30/05/2006

L'Internet est un bien commun, le web 2.0 aussi

Author: Romain Dehaudt, Head of Revenue & Operations

C’était le gag de l’Ascension, bien résumé par Jeff Clavier, à savoir de découvrir que O’Reilly a déposé la marque “Web 2.0” dans le domaine des conférences et que certains de ses avocats un peu trop tatillons sont tombés sur la râble de sympathiques irlandais organisateur d’un événement sans prétention. Il n’en fallait pas moins pour que la blogosphère se lève d’un seul homme et qu’un O’Reilly embarrassé, soit au coeur d’une controverse qui touche l’image d’un acteur reconnu de l’open-source et du web 2.0.

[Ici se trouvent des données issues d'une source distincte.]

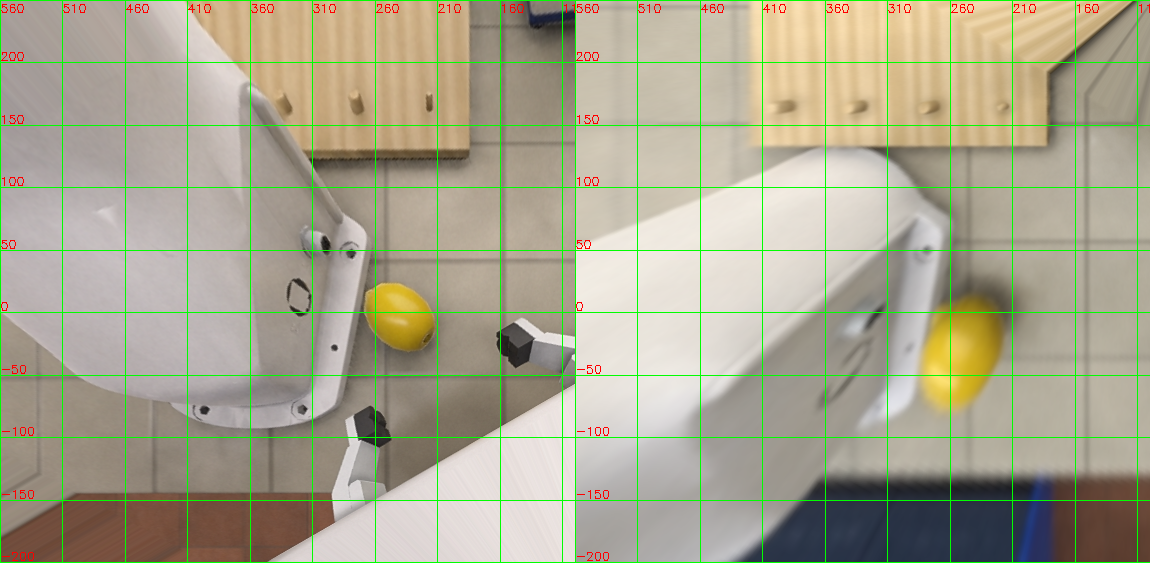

Bon, O’Reilly n’a pas déposé “Web 2.0” en soi et a simplement cherché à protéger un de ses produits comme n’importe quelle autre boîte le fait chaque jour, sauf que le produit en question est un cycle de conférence sur le web 2.0.
Protéger le fait de discuter du web 2.0, c’est assez incongru. Certes cela relève d’un acte élémentaire de protection juridique et le réflexe professionnel de n’importe quel avocat normalement constitué. Mais, pour O’Reilly comme pour d’autres, quand on défend certaines valeurs comme l’open-source ou plus simplement que l’on souhaite avoir la sympathie des internautes, il faut accorder sa politique de protection intellectuelle avec sa philosophie générale, sans doute aussi brieffer efficacement ses avocats pour qu’ils portent le fer avec parcimonie.
L’Internet est un bien commun, c’est un écosystème d’innovation sur laquelle se développent maintenant nos société et notre économie. Remettre en cause ce terreau est devenu mortel. Cela n’empêche pas Internet d’être fragile, comme on l’a vu l’an dernier à Tunis, ou comme en témoigne le lobbying actuel des opérateurs US contre la neutralité de l’Internet. Il n’a jamais manqué de candidats à penser que la chose est à saisir.
Ce n’est évidemment pas l’avis de la masse des internautes et d’un secteur où l’innovation est toujours venue du terrain. Son essence même est tirée du fait que le réseau et ses normes soient un bien commun.
On comprendra donc qu’il est aussi on ne plus pertinent et logique que le web adopte lui aussi un jeu de standards ouverts, un autre bien commun, afin de garantir là encore la solidité et la fertilité de l’écosystème.
C’est exactement ce qui se passe avec le web 2.0, devenu un couple avec le mouvement d’adoption de standards web d’un côté et la vague de services “2.0” de l’autre. Toute cette dynamique s’appuie sur un consensus mixant technologie, ergonomie et modèles qui est le terreau, le terrain de jeu sur lequel pousse actuellement une nouvelle vague de startups comme le réseau n’en avait pas vu depuis 6 ans.
On comprend alors bien que le web 2.0 n’appartient à personne, ou plutôt à tout le monde, que c’est l’essence même de la dynamique d’innovation et de croissance de l’économie IT et qu’il est donc insupportable qu’il puisse y avoir quelqu’un qui ose prétendre s’en approprier quoi que ce soit. C’est un peu comme ces labos pharmaceutiques qui voulaient breveter les principes actifs de plantes connues et usités en Inde ou ailleurs depuis des générations. C’est aussi le cas de certains brevets logiciels déposés aux USA, qui viennent se placer sur des choses anciennes et dont la légitimité est plus que douteuse, sauf pour faire des procès (mais c’est peut-être aussi une logique écosystémique…). Cela est perçu comme du vol.
Cette histoire a au moins eu le mérite de constater une nouvelle fois la capacité d’indignation et de mobilisation des internautes et plus particulièrement de leur frange active. Car c’est bien eux qui sont la source créative, mais aussi la clientèle, et qui savent finalement assez bien défendre leur bien commun et leur exigence éthique vis-à-vis de ceux qui en tirent parti.